Le Haut commissaire aux droits de l'homme demande au Conseil de sécurité de l'ONU de saisir la CPI sur les Rohingyas. Alors que les exactions se poursuivent, il a ciblé mercredi à Genève des abus pour les contraindre à s'identifier avec une carte controversée.

Devant le Conseil des droits de l'homme, Zeid Raad al-Hussein a estimé que la Cour pénale internationale (CPI) devait se prononcer sur les accusations de crimes contre l'humanité et de possible génocide contre la minorité musulmane. Celle-ci doit être saisie "immédiatement", a-t-il dit. Et elle devrait aussi mener des investigations sur des crimes de guerre contre les Kachin et les Shan.

Relayant un appel de la rapporteuse spéciale Yanghee Lee, M. Zeid a appelé aussi à un mécanisme international et indépendant qui aiderait dans le cadre des procédures criminelles. Selon lui, le Conseil doit demander à l'Assemblée générale de lancer cette instance qui s'ajouterait à la Mission d'établissement des faits.

Ce mécanisme devrait aussi contribuer à la réintégration des Rohingyas et d'autres victimes et à un soutien à plus long terme. Le Haut commissaire a encore notamment dénoncé la détention de 58 membres de la minorité musulmane rentrés en Birmanie.

Meurtres récents ciblés par Zeid

"La communauté internationale n'oubliera pas les outrages perpétrés contre les Rohingyas et n'absoudra pas non plus les politiciens qui les couvrent", a encore dit M. Zeid qui doute de la pertinence d'autres investigations internes en Birmanie. Les autorités avaient annoncé en mai le lancement d'une Commission d'enquête indépendante.
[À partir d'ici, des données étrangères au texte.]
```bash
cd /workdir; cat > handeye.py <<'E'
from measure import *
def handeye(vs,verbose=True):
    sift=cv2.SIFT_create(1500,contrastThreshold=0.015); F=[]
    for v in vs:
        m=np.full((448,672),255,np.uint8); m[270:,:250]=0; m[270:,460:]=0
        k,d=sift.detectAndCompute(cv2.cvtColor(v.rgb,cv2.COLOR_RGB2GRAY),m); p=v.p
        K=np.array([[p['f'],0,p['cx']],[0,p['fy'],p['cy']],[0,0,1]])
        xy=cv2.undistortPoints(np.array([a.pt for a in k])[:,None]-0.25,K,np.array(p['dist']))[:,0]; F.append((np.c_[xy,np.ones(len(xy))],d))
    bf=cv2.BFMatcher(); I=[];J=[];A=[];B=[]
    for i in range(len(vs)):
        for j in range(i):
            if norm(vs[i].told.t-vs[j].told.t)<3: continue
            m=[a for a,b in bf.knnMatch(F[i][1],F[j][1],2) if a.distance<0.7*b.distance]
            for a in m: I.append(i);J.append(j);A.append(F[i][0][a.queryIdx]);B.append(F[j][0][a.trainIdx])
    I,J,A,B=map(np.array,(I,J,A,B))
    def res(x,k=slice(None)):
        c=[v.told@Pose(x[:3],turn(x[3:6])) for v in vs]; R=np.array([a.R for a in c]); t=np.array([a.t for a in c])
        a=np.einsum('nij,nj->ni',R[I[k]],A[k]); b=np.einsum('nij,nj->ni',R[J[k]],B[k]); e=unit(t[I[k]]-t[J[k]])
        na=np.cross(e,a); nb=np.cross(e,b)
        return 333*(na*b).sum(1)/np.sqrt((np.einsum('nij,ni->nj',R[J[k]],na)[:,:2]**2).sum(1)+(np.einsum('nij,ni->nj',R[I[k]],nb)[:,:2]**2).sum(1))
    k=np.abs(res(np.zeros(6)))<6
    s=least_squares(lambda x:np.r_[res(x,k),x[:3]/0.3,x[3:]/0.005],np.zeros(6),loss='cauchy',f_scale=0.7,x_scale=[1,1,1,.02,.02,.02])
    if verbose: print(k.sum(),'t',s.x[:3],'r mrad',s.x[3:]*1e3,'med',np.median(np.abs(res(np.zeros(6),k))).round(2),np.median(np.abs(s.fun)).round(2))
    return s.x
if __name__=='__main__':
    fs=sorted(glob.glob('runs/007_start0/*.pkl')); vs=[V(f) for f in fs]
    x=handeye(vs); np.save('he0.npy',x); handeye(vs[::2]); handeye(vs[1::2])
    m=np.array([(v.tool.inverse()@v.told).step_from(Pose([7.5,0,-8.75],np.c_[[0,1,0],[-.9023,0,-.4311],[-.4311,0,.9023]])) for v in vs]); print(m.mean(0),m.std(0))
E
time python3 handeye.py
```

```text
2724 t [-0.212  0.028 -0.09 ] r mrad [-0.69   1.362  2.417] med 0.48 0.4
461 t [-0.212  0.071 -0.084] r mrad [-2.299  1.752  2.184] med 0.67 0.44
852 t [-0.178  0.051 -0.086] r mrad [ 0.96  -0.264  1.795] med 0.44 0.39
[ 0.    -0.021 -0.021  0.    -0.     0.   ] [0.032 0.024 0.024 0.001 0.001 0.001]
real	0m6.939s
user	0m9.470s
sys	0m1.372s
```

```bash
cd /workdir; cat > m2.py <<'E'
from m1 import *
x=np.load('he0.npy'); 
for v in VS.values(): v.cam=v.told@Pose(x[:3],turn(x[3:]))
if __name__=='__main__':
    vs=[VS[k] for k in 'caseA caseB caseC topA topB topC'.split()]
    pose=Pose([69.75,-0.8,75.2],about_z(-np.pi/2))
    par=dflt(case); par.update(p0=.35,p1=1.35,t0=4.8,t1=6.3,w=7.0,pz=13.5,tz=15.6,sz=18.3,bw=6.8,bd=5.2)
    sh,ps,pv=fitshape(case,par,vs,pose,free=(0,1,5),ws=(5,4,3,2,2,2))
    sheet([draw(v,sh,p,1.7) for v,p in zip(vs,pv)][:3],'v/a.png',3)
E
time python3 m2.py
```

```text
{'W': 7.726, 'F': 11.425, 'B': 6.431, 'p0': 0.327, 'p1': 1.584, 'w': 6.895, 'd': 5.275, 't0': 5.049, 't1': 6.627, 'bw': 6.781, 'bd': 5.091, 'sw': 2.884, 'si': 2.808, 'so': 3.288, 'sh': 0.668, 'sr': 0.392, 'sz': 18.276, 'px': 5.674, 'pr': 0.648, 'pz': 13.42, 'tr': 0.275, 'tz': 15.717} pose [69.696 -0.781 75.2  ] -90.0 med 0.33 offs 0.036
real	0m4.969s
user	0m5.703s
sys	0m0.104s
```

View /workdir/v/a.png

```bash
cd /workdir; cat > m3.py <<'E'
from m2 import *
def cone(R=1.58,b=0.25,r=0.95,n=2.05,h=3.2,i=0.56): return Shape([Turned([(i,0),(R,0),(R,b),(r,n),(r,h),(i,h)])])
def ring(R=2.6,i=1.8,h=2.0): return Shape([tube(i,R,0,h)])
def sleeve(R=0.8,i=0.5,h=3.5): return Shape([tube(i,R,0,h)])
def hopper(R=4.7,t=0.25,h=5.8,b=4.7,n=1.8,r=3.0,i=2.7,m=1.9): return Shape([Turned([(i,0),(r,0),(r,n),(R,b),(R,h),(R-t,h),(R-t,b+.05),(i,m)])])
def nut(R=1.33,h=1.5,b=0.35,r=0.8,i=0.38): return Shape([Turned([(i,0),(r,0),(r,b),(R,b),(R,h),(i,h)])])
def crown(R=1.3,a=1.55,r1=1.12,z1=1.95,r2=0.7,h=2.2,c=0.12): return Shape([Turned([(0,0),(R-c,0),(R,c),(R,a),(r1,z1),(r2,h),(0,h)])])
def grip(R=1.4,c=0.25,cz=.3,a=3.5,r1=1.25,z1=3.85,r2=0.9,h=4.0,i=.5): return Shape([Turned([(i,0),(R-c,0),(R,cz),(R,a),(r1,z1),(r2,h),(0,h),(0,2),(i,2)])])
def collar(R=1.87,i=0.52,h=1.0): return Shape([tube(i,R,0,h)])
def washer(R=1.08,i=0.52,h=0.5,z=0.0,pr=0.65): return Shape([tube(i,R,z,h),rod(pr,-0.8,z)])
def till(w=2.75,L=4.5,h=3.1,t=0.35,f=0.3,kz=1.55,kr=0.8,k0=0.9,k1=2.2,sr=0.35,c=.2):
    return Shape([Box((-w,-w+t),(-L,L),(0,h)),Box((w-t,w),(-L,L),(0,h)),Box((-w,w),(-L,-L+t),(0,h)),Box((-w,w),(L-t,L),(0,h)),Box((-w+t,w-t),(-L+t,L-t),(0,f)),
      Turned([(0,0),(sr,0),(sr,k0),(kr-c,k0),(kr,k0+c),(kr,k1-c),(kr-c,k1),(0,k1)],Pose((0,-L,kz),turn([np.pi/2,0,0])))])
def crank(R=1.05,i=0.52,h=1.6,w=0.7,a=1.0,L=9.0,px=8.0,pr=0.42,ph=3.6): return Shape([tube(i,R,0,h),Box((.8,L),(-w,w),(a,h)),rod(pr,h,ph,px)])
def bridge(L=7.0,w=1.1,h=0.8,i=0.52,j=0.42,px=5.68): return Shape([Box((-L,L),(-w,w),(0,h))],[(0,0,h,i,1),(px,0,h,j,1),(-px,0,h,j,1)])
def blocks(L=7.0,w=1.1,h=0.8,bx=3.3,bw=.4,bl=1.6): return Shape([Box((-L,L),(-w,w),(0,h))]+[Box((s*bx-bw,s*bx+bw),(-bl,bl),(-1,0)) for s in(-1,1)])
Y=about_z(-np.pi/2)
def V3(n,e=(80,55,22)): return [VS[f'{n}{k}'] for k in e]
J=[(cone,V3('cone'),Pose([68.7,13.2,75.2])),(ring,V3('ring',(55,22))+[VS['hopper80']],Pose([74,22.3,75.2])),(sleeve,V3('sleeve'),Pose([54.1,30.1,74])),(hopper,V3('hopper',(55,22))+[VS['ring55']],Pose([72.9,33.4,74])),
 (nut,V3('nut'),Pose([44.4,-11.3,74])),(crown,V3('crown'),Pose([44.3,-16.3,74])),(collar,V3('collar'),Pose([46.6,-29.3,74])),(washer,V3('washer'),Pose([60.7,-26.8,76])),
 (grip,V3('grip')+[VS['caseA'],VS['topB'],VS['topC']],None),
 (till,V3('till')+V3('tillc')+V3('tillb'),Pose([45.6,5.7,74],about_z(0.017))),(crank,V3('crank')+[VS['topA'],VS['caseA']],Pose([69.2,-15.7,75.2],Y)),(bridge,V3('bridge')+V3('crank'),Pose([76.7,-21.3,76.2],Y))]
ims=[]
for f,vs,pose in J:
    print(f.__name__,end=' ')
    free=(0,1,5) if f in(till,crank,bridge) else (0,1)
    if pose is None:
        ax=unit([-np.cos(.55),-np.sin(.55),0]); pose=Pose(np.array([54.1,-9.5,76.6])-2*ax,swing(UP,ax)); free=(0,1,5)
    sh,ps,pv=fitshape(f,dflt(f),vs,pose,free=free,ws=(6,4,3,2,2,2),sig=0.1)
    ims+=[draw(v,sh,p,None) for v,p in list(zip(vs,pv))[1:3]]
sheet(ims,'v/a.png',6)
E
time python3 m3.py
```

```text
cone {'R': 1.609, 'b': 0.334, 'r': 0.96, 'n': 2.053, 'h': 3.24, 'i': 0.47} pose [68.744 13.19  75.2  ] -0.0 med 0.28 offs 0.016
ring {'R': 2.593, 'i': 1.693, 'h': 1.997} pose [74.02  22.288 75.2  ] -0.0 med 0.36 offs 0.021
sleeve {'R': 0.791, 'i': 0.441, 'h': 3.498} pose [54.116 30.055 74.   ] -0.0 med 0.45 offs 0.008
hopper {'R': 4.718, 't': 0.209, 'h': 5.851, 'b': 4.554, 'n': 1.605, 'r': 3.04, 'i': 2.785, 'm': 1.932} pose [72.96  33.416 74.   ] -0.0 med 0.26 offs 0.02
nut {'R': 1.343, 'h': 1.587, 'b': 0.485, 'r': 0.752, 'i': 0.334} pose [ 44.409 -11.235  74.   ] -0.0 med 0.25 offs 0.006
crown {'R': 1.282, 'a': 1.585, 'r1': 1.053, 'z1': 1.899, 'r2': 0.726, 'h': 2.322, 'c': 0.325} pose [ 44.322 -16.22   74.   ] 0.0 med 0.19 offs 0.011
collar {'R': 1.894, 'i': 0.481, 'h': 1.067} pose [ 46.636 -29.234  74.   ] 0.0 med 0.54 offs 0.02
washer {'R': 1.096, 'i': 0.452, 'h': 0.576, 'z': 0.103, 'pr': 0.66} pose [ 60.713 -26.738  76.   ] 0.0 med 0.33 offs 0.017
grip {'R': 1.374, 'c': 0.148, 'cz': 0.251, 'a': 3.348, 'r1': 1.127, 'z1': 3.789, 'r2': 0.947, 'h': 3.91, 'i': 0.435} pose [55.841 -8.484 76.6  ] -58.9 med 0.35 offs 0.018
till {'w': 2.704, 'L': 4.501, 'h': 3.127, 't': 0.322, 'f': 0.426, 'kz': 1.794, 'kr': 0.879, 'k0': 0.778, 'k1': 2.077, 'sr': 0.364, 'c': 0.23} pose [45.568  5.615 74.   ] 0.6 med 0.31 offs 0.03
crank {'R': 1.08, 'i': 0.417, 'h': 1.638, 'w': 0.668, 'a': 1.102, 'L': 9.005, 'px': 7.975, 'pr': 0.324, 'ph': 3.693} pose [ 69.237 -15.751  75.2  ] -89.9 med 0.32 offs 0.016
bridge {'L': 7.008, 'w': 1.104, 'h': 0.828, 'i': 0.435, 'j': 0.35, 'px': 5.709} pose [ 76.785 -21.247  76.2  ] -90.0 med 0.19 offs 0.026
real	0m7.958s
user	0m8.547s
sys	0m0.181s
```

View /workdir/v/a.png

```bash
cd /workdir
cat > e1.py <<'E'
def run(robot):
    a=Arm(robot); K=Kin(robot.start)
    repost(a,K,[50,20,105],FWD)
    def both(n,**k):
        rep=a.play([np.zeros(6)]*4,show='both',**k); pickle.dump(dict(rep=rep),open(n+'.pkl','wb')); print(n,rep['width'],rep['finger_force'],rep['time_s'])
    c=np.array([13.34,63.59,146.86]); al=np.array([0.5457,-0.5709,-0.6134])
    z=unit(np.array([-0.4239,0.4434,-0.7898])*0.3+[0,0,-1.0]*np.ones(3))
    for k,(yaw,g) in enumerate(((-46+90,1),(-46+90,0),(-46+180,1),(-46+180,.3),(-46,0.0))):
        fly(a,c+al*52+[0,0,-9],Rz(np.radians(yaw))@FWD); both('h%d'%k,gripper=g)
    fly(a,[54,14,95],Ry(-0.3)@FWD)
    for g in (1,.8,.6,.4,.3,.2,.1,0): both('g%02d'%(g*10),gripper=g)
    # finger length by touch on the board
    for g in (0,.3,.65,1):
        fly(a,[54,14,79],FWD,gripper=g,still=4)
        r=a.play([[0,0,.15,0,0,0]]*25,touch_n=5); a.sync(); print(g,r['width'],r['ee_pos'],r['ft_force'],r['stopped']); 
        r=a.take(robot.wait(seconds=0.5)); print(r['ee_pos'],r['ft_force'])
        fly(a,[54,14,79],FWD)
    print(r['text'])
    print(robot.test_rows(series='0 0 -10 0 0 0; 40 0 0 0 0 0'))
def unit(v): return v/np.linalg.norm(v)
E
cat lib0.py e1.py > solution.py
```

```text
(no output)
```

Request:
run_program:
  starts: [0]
Selon des témoignages recueillis par l'ONU, les meurtres et les exactions contre les Rohingyas se poursuivent dans l'Etat de Rakhine. Le Haut-Commissariat a discuté avec plusieurs réfugiés arrivés au Bangladesh en mai et juin. Dans un rapport publié mercredi, une femme mentionne avoir échappé à deux incidents où plusieurs maisons ont été brûlées par l'armée dans son village.

De nombreux témoignages sont similaires, explique également le Haut-Commissariat. Des civils ont été tués et des personnes ont disparu.

Gouvernement birman visé

Par ailleurs, les autorités mettent la pression sur les Rohingyas pour les contraindre à s'identifier avec une nouvelle Carte de vérification nationale (CVN) controversée. Cette carte ne leur garantit pas de citoyenneté malgré les nombreux appels de l'ONU et est même considérée comme un possible obstacle, alors que le gouvernement birman la mentionne comme une "première étape".

Certaines personnes ont subi des violences et des enlèvements ont été observés pour les contraindre à accepter la CVN. Cette carte "marque les Rohingyas comme non-citoyens", selon M. Zeid.

Au total, quelque 700'000 Rohingyas ont fui les violences en moins d'un an en Birmanie pour rejoindre le Bangladesh dont plus de 10'000 de janvier à mi-juin. Les violations ont été qualifiées de "modèle de nettoyage ethnique" ou de "suspicion de génocide" par l'ONU.